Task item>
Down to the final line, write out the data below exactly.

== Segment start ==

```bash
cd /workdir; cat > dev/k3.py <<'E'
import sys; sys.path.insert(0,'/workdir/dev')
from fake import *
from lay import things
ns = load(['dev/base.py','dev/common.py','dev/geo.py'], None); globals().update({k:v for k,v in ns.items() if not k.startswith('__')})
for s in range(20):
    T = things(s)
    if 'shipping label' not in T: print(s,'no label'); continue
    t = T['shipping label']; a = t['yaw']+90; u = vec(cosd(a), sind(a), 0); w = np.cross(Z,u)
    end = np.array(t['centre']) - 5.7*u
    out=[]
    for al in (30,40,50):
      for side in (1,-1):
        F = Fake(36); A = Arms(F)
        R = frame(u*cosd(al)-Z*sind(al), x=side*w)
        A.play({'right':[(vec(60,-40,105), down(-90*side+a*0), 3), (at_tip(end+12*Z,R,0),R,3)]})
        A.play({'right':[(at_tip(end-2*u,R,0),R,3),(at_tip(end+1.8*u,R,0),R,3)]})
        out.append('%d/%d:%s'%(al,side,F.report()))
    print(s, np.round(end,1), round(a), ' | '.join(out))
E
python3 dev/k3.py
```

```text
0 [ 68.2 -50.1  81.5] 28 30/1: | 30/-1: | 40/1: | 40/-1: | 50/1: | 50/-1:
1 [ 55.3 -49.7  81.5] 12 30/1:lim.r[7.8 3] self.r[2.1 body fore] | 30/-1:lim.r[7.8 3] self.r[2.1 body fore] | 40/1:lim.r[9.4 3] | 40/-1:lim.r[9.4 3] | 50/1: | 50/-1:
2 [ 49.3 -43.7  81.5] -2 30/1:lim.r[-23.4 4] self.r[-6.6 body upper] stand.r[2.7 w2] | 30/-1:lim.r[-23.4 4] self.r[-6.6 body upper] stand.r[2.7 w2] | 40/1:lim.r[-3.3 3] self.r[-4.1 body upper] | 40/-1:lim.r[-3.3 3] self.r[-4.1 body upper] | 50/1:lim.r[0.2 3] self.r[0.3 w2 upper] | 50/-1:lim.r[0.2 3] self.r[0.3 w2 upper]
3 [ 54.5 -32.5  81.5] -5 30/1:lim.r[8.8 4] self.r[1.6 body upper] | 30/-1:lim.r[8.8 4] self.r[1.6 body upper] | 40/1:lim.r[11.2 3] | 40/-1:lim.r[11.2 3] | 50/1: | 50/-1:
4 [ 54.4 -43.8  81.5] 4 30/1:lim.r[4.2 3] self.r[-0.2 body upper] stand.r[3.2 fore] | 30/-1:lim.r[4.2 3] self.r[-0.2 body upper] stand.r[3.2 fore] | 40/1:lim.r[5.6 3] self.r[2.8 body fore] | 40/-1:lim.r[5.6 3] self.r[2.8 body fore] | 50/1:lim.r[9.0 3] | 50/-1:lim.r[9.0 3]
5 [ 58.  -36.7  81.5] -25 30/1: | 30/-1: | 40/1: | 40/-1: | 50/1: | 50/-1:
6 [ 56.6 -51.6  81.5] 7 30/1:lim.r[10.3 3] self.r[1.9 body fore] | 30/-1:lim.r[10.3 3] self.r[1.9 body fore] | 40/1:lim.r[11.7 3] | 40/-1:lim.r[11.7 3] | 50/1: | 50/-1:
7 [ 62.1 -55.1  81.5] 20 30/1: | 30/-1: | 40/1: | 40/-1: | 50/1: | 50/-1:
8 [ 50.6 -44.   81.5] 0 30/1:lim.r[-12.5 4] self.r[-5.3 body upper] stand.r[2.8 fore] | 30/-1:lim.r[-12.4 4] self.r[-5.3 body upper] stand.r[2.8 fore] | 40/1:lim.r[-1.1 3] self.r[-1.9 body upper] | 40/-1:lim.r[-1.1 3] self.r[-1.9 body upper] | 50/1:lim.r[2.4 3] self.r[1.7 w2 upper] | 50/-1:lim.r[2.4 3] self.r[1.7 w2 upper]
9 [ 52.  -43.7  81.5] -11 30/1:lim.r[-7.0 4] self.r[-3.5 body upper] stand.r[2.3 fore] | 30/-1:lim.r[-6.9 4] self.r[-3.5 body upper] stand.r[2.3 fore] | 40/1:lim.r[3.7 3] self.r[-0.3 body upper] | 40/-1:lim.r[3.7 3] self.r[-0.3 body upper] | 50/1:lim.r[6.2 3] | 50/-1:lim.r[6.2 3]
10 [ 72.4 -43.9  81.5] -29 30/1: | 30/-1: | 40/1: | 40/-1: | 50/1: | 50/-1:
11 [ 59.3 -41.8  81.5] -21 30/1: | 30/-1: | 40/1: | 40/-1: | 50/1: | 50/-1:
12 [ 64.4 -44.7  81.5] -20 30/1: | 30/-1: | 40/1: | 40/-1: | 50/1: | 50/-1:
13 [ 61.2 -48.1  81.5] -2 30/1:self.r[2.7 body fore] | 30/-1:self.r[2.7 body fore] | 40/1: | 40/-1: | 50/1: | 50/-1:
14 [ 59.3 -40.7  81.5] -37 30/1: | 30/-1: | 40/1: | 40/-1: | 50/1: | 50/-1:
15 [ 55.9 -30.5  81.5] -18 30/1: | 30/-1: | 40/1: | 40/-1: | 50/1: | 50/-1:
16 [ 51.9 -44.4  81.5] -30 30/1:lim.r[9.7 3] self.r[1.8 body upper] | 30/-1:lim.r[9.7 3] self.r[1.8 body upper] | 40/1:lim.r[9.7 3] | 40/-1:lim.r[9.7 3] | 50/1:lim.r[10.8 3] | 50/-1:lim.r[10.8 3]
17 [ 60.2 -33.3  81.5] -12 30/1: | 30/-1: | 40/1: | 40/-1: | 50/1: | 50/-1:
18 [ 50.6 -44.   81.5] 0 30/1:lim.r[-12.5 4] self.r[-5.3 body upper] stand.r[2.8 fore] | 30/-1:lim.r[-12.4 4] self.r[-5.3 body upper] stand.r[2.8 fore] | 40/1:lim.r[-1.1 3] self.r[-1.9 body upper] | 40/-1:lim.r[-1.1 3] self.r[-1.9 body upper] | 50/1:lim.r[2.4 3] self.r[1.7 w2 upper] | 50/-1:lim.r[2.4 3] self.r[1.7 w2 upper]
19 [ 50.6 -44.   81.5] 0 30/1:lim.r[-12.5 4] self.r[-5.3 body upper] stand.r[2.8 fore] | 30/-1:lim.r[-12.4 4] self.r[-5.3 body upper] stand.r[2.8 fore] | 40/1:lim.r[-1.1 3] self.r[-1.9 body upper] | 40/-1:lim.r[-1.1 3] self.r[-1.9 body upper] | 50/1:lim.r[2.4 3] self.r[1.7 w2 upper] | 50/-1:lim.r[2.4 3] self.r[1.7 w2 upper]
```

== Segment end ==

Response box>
```bash
cd /workdir; cat > dev/k3.py <<'E'
import sys; sys.path.insert(0,'/workdir/dev')
from fake import *
from lay import things
ns = load(['dev/base.py','dev/common.py','dev/geo.py'], None); globals().update({k:v for k,v in ns.items() if not k.startswith('__')})
for s in range(20):
    T = things(s)
    if 'shipping label' not in T: print(s,'no label'); continue
    t = T['shipping label']; a = t['yaw']+90; u = vec(cosd(a), sind(a), 0); w = np.cross(Z,u)
    end = np.array(t['centre']) - 5.7*u
    out=[]
    for al in (30,40,50):
      for side in (1,-1):
        F = Fake(36); A = Arms(F)
        R = frame(u*cosd(al)-Z*sind(al), x=side*w)
        A.play({'right':[(vec(60,-40,105), down(-90*side+a*0), 3), (at_tip(end+12*Z,R,0),R,3)]})
        A.play({'right':[(at_tip(end-2*u,R,0),R,3),(at_tip(end+1.8*u,R,0),R,3)]})
        out.append('%d/%d:%s'%(al,side,F.report()))
    print(s, np.round(end,1), round(a), ' | '.join(out))
E
python3 dev/k3.py
```

```text
0 [ 68.2 -50.1  81.5] 28 30/1: | 30/-1: | 40/1: | 40/-1: | 50/1: | 50/-1:
1 [ 55.3 -49.7  81.5] 12 30/1:lim.r[7.8 3] self.r[2.1 body fore] | 30/-1:lim.r[7.8 3] self.r[2.1 body fore] | 40/1:lim.r[9.4 3] | 40/-1:lim.r[9.4 3] | 50/1: | 50/-1:
2 [ 49.3 -43.7  81.5] -2 30/1:lim.r[-23.4 4] self.r[-6.6 body upper] stand.r[2.7 w2] | 30/-1:lim.r[-23.4 4] self.r[-6.6 body upper] stand.r[2.7 w2] | 40/1:lim.r[-3.3 3] self.r[-4.1 body upper] | 40/-1:lim.r[-3.3 3] self.r[-4.1 body upper] | 50/1:lim.r[0.2 3] self.r[0.3 w2 upper] | 50/-1:lim.r[0.2 3] self.r[0.3 w2 upper]
3 [ 54.5 -32.5  81.5] -5 30/1:lim.r[8.8 4] self.r[1.6 body upper] | 30/-1:lim.r[8.8 4] self.r[1.6 body upper] | 40/1:lim.r[11.2 3] | 40/-1:lim.r[11.2 3] | 50/1: | 50/-1:
4 [ 54.4 -43.8  81.5] 4 30/1:lim.r[4.2 3] self.r[-0.2 body upper] stand.r[3.2 fore] | 30/-1:lim.r[4.2 3] self.r[-0.2 body upper] stand.r[3.2 fore] | 40/1:lim.r[5.6 3] self.r[2.8 body fore] | 40/-1:lim.r[5.6 3] self.r[2.8 body fore] | 50/1:lim.r[9.0 3] | 50/-1:lim.r[9.0 3]
5 [ 58.  -36.7  81.5] -25 30/1: | 30/-1: | 40/1: | 40/-1: | 50/1: | 50/-1:
6 [ 56.6 -51.6  81.5] 7 30/1:lim.r[10.3 3] self.r[1.9 body fore] | 30/-1:lim.r[10.3 3] self.r[1.9 body fore] | 40/1:lim.r[11.7 3] | 40/-1:lim.r[11.7 3] | 50/1: | 50/-1:
7 [ 62.1 -55.1  81.5] 20 30/1: | 30/-1: | 40/1: | 40/-1: | 50/1: | 50/-1:
8 [ 50.6 -44.   81.5] 0 30/1:lim.r[-12.5 4] self.r[-5.3 body upper] stand.r[2.8 fore] | 30/-1:lim.r[-12.4 4] self.r[-5.3 body upper] stand.r[2.8 fore] | 40/1:lim.r[-1.1 3] self.r[-1.9 body upper] | 40/-1:lim.r[-1.1 3] self.r[-1.9 body upper] | 50/1:lim.r[2.4 3] self.r[1.7 w2 upper] | 50/-1:lim.r[2.4 3] self.r[1.7 w2 upper]
9 [ 52.  -43.7  81.5] -11 30/1:lim.r[-7.0 4] self.r[-3.5 body upper] stand.r[2.3 fore] | 30/-1:lim.r[-6.9 4] self.r[-3.5 body upper] stand.r[2.3 fore] | 40/1:lim.r[3.7 3] self.r[-0.3 body upper] | 40/-1:lim.r[3.7 3] self.r[-0.3 body upper] | 50/1:lim.r[6.2 3] | 50/-1:lim.r[6.2 3]
10 [ 72.4 -43.9  81.5] -29 30/1: | 30/-1: | 40/1: | 40/-1: | 50/1: | 50/-1:
11 [ 59.3 -41.8  81.5] -21 30/1: | 30/-1: | 40/1: | 40/-1: | 50/1: | 50/-1:
12 [ 64.4 -44.7  81.5] -20 30/1: | 30/-1: | 40/1: | 40/-1: | 50/1: | 50/-1:
13 [ 61.2 -48.1  81.5] -2 30/1:self.r[2.7 body fore] | 30/-1:self.r[2.7 body fore] | 40/1: | 40/-1: | 50/1: | 50/-1:
14 [ 59.3 -40.7  81.5] -37 30/1: | 30/-1: | 40/1: | 40/-1: | 50/1: | 50/-1:
15 [ 55.9 -30.5  81.5] -18 30/1: | 30/-1: | 40/1: | 40/-1: | 50/1: | 50/-1:
16 [ 51.9 -44.4  81.5] -30 30/1:lim.r[9.7 3] self.r[1.8 body upper] | 30/-1:lim.r[9.7 3] self.r[1.8 body upper] | 40/1:lim.r[9.7 3] | 40/-1:lim.r[9.7 3] | 50/1:lim.r[10.8 3] | 50/-1:lim.r[10.8 3]
17 [ 60.2 -33.3  81.5] -12 30/1: | 30/-1: | 40/1: | 40/-1: | 50/1: | 50/-1:
18 [ 50.6 -44.   81.5] 0 30/1:lim.r[-12.5 4] self.r[-5.3 body upper] stand.r[2.8 fore] | 30/-1:lim.r[-12.4 4] self.r[-5.3 body upper] stand.r[2.8 fore] | 40/1:lim.r[-1.1 3] self.r[-1.9 body upper] | 40/-1:lim.r[-1.1 3] self.r[-1.9 body upper] | 50/1:lim.r[2.4 3] self.r[1.7 w2 upper] | 50/-1:lim.r[2.4 3] self.r[1.7 w2 upper]
19 [ 50.6 -44.   81.5] 0 30/1:lim.r[-12.5 4] self.r[-5.3 body upper] stand.r[2.8 fore] | 30/-1:lim.r[-12.4 4] self.r[-5.3 body upper] stand.r[2.8 fore] | 40/1:lim.r[-1.1 3] self.r[-1.9 body upper] | 40/-1:lim.r[-1.1 3] self.r[-1.9 body upper] | 50/1:lim.r[2.4 3] self.r[1.7 w2 upper] | 50/-1:lim.r[2.4 3] self.r[1.7 w2 upper]
```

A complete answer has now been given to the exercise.